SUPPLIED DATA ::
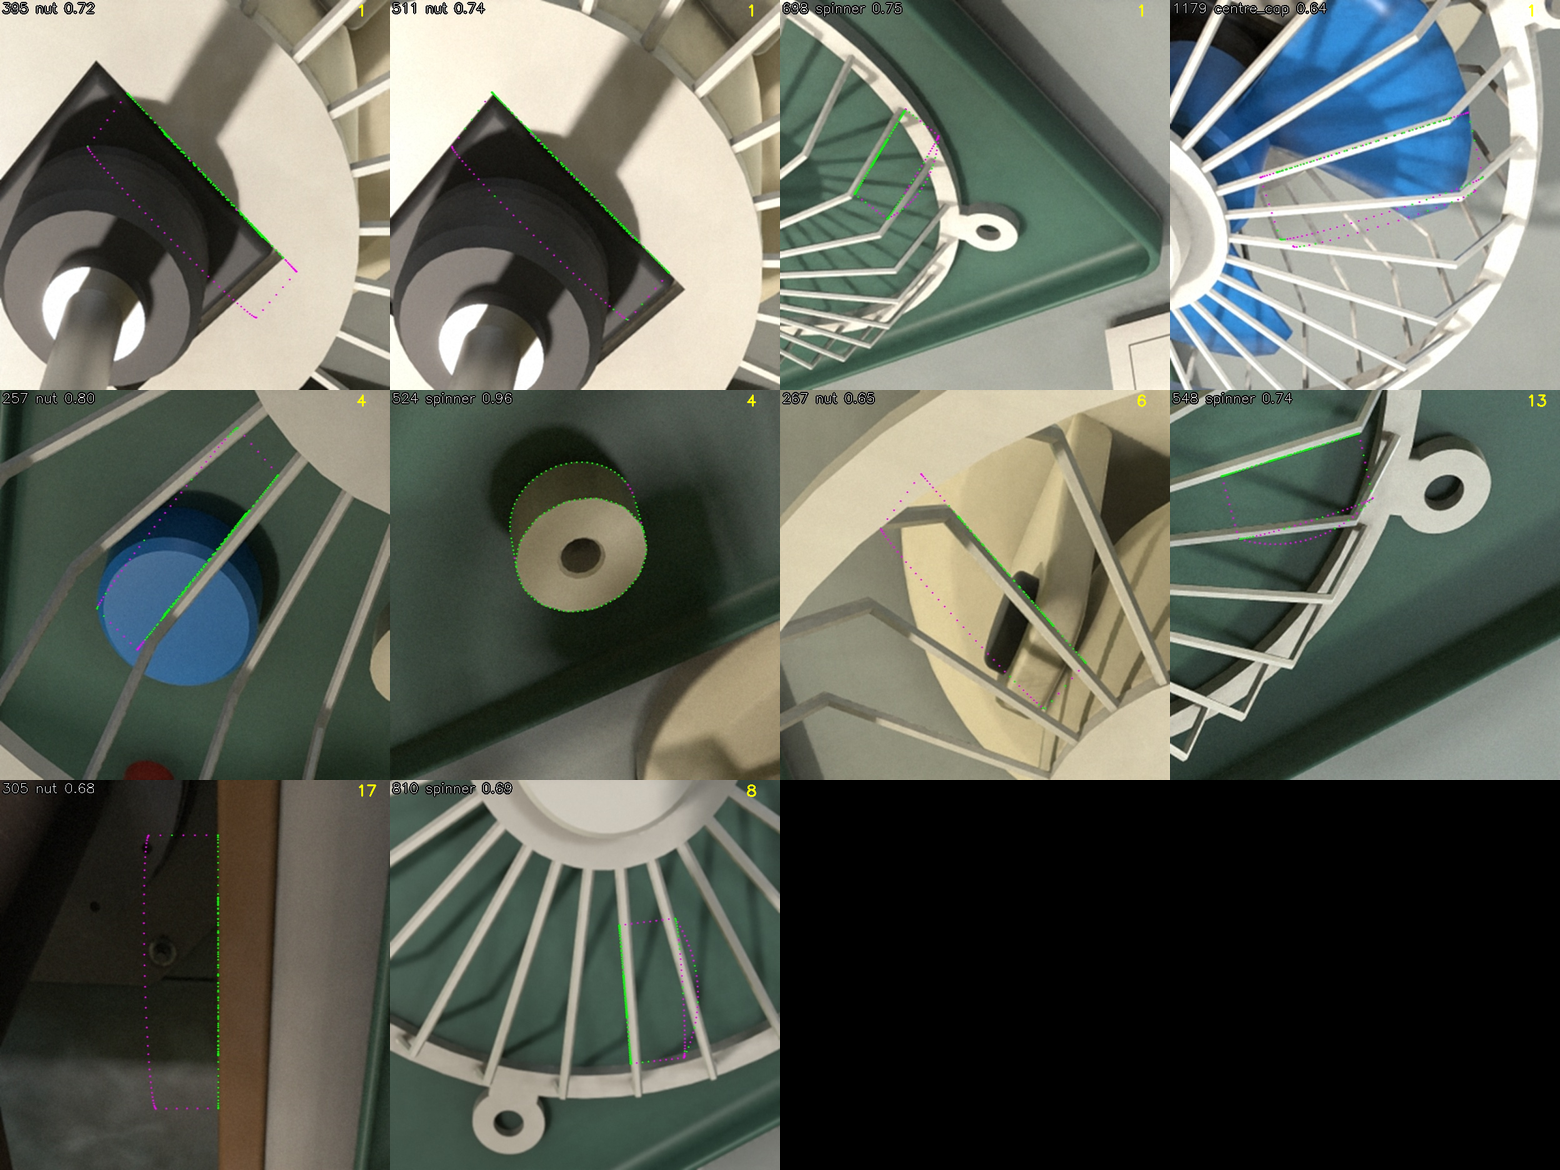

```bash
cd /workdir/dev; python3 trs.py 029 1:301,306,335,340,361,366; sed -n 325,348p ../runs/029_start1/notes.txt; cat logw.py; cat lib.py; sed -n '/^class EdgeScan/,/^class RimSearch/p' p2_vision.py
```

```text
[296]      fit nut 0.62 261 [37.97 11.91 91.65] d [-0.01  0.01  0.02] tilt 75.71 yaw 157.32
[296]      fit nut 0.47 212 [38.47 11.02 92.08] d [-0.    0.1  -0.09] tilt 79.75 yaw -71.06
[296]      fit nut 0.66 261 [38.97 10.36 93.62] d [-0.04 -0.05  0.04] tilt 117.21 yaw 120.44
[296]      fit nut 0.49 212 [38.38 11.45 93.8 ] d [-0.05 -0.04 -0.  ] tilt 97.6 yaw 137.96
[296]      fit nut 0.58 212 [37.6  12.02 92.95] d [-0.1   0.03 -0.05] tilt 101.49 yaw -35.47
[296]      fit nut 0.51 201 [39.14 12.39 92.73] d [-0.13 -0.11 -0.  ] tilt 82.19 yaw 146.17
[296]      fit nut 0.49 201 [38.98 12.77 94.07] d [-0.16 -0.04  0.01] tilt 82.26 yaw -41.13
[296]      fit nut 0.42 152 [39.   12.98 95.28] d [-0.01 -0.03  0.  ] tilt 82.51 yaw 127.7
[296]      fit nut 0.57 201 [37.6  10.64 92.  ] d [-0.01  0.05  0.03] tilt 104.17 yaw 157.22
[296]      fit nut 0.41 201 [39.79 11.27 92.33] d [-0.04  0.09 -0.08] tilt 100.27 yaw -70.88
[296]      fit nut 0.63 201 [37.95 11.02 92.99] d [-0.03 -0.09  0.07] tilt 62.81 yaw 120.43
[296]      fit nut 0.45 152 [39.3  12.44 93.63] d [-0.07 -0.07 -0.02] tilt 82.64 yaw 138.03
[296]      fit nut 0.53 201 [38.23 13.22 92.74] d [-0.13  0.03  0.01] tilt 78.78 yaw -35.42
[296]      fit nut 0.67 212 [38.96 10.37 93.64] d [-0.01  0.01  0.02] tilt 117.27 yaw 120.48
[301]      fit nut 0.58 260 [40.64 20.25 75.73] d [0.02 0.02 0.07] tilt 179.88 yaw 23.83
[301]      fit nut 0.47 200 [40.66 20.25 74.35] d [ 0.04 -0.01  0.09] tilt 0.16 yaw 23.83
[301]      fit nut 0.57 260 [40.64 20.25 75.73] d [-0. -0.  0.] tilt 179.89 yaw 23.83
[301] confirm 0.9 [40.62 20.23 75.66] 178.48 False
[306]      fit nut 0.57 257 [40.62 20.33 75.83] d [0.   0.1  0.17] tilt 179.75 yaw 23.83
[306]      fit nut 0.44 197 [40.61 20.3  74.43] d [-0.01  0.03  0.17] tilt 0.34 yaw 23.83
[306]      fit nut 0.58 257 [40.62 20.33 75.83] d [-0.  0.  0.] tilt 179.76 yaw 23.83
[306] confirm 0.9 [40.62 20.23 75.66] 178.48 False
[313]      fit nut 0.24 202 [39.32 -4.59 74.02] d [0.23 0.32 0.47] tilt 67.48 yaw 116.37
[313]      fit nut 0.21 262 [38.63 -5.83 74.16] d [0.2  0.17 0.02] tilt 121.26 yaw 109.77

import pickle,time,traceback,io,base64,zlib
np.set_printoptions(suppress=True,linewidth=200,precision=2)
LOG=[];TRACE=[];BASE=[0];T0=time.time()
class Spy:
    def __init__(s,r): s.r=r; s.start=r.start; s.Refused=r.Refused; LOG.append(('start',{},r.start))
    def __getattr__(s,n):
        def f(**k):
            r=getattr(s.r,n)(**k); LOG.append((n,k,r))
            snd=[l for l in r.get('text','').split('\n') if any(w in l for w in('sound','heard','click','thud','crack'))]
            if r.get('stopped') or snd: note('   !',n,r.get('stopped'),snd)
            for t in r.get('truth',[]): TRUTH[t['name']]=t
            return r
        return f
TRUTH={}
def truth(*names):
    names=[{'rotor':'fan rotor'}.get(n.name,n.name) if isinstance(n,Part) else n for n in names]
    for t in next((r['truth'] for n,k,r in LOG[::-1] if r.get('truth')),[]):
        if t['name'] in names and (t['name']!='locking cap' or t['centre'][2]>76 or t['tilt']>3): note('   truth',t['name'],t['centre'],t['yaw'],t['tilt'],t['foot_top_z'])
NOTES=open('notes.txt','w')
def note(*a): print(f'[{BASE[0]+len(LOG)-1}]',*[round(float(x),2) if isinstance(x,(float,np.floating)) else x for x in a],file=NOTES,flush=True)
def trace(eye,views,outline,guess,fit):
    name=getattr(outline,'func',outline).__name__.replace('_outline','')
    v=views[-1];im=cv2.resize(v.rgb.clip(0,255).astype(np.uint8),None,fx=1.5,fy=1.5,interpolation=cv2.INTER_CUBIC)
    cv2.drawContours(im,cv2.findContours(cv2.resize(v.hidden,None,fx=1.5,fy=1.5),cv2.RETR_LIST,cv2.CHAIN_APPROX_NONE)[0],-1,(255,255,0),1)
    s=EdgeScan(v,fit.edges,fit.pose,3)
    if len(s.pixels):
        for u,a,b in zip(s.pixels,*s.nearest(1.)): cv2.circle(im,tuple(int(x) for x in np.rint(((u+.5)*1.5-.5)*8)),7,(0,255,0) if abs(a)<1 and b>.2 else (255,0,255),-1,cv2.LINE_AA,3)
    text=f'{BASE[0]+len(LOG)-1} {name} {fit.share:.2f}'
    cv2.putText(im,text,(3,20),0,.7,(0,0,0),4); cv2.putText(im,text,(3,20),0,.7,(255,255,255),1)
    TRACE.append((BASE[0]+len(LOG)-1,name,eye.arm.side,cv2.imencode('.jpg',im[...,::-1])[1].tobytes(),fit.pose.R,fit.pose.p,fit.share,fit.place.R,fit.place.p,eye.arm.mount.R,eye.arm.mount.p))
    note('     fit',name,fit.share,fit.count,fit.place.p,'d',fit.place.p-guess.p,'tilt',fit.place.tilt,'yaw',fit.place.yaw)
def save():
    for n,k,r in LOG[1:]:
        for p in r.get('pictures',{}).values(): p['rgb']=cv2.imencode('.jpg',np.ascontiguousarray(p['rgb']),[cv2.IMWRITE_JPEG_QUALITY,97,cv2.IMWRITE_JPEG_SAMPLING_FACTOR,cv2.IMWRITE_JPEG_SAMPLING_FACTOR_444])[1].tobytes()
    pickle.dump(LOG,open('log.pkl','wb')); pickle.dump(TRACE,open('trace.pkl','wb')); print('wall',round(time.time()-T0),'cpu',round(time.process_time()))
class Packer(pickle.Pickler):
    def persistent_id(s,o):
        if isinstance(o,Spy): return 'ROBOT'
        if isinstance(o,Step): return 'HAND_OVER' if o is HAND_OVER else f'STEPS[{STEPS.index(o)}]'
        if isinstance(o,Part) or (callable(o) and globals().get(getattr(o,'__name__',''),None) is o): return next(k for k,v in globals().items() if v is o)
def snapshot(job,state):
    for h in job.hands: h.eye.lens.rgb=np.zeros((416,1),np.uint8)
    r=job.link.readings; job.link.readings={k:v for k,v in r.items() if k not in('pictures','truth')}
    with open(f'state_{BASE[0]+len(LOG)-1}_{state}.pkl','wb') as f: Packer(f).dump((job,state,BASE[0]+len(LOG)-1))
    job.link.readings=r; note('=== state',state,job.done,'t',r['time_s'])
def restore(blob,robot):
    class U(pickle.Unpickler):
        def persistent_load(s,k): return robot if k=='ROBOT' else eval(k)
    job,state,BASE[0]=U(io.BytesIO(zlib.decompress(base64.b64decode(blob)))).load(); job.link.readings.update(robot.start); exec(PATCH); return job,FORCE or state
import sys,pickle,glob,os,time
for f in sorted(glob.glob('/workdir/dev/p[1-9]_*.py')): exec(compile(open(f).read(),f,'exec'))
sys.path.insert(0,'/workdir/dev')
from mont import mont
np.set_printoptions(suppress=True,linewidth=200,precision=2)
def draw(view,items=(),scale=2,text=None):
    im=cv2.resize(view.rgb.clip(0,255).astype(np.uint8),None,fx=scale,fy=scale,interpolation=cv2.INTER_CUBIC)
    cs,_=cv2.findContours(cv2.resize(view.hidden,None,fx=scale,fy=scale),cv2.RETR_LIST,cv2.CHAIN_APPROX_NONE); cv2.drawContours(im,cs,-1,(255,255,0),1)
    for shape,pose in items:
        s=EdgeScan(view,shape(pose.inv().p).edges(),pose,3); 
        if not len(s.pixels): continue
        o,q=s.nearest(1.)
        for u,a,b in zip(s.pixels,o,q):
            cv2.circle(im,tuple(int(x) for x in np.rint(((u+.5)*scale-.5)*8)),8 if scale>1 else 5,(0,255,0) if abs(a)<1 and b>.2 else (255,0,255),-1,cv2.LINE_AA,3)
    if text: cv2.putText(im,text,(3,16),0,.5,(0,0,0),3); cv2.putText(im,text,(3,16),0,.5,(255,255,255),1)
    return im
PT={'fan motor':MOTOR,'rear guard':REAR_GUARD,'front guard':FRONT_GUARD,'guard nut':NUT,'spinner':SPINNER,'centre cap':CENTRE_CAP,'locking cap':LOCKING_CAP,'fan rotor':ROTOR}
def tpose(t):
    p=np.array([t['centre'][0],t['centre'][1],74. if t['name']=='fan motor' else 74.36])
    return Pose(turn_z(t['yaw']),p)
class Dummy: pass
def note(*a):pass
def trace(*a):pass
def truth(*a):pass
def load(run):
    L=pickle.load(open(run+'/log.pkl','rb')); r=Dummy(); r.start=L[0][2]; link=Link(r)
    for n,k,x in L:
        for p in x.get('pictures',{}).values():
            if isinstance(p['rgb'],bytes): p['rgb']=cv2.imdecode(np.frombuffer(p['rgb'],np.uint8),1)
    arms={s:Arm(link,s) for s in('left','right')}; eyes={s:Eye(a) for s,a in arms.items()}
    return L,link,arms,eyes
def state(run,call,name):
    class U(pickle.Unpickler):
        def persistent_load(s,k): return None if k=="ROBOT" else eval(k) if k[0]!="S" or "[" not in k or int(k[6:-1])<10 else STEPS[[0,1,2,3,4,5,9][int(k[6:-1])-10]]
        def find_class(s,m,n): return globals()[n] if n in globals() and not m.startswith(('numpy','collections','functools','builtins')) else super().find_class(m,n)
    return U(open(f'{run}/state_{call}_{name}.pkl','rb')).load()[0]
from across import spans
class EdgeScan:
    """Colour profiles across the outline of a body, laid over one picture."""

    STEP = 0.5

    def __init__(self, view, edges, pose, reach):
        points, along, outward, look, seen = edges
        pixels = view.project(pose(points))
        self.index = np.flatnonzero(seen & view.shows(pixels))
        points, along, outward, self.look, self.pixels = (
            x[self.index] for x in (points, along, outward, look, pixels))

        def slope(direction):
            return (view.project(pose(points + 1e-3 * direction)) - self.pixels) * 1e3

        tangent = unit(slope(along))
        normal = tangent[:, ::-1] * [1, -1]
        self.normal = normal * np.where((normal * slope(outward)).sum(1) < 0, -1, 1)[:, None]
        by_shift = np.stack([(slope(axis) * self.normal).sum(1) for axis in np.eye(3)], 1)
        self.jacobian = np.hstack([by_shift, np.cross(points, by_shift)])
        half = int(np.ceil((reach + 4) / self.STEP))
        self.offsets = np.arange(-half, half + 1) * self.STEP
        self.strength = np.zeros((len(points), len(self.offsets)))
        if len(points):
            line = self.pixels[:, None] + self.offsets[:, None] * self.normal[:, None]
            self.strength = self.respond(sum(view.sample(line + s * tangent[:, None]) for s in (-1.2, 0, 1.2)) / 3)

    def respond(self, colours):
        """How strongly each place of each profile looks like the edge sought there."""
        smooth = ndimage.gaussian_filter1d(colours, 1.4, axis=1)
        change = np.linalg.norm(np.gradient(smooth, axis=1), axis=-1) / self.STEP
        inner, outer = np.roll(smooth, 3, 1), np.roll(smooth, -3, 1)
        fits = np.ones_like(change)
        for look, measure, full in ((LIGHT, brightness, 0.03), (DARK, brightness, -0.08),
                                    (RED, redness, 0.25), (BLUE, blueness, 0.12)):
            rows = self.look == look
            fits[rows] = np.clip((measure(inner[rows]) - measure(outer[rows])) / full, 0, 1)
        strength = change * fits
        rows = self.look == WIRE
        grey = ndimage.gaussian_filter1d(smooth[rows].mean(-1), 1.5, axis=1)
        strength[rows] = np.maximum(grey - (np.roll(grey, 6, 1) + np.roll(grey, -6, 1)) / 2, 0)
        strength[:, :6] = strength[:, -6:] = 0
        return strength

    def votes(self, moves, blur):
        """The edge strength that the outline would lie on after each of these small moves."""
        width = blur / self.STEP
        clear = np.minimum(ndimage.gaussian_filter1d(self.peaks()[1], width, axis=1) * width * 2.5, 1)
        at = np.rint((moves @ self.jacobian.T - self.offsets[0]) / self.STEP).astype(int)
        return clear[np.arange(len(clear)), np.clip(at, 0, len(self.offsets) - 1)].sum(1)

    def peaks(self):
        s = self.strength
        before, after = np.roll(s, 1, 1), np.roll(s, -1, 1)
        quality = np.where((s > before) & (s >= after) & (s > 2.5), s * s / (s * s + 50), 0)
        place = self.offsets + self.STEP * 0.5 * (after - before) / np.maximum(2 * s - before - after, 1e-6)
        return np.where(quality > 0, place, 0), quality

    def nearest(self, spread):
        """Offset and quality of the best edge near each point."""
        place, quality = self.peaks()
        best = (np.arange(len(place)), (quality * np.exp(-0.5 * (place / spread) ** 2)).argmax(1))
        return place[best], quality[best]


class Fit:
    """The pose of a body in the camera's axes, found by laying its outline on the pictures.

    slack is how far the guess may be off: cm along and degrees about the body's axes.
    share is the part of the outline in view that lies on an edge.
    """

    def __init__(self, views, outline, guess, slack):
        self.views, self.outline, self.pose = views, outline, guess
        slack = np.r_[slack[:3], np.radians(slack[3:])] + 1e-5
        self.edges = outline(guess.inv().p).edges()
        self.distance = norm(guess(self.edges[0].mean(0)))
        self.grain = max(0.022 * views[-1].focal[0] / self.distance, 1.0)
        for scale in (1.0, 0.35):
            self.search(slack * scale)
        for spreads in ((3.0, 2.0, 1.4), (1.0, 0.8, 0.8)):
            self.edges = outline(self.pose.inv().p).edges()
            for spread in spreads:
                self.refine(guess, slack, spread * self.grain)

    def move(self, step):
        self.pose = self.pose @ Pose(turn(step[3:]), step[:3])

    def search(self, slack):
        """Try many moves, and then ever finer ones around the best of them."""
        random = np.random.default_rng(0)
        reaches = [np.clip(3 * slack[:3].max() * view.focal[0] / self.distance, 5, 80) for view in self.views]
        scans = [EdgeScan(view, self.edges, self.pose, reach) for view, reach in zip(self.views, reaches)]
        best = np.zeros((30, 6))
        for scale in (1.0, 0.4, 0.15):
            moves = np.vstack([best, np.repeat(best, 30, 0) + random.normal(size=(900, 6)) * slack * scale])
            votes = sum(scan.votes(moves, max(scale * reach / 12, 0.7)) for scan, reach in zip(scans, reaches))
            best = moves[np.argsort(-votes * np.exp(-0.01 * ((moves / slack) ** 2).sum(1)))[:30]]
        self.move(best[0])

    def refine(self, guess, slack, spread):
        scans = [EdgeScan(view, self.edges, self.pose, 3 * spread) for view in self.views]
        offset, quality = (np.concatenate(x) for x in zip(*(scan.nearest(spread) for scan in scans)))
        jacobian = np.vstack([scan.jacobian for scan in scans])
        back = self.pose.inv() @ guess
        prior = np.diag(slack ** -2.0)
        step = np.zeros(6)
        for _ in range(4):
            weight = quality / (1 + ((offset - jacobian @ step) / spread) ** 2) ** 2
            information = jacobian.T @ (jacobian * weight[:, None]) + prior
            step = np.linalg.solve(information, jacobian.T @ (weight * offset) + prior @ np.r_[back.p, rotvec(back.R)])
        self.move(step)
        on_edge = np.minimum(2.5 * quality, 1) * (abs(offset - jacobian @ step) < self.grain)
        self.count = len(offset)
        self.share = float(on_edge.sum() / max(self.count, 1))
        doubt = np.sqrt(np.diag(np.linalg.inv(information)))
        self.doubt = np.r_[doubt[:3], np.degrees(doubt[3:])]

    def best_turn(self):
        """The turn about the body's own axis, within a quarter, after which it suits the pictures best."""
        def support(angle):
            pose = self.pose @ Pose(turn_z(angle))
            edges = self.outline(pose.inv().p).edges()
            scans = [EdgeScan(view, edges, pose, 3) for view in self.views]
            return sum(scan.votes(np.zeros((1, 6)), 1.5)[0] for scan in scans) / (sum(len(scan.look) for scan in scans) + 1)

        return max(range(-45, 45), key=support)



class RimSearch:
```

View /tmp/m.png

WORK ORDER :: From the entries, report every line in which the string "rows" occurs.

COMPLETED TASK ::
            rows = self.look == look
            fits[rows] = np.clip((measure(inner[rows]) - measure(outer[rows])) / full, 0, 1)
        rows = self.look == WIRE
        grey = ndimage.gaussian_filter1d(smooth[rows].mean(-1), 1.5, axis=1)
        strength[rows] = np.maximum(grey - (np.roll(grey, 6, 1) + np.roll(grey, -6, 1)) / 2, 0)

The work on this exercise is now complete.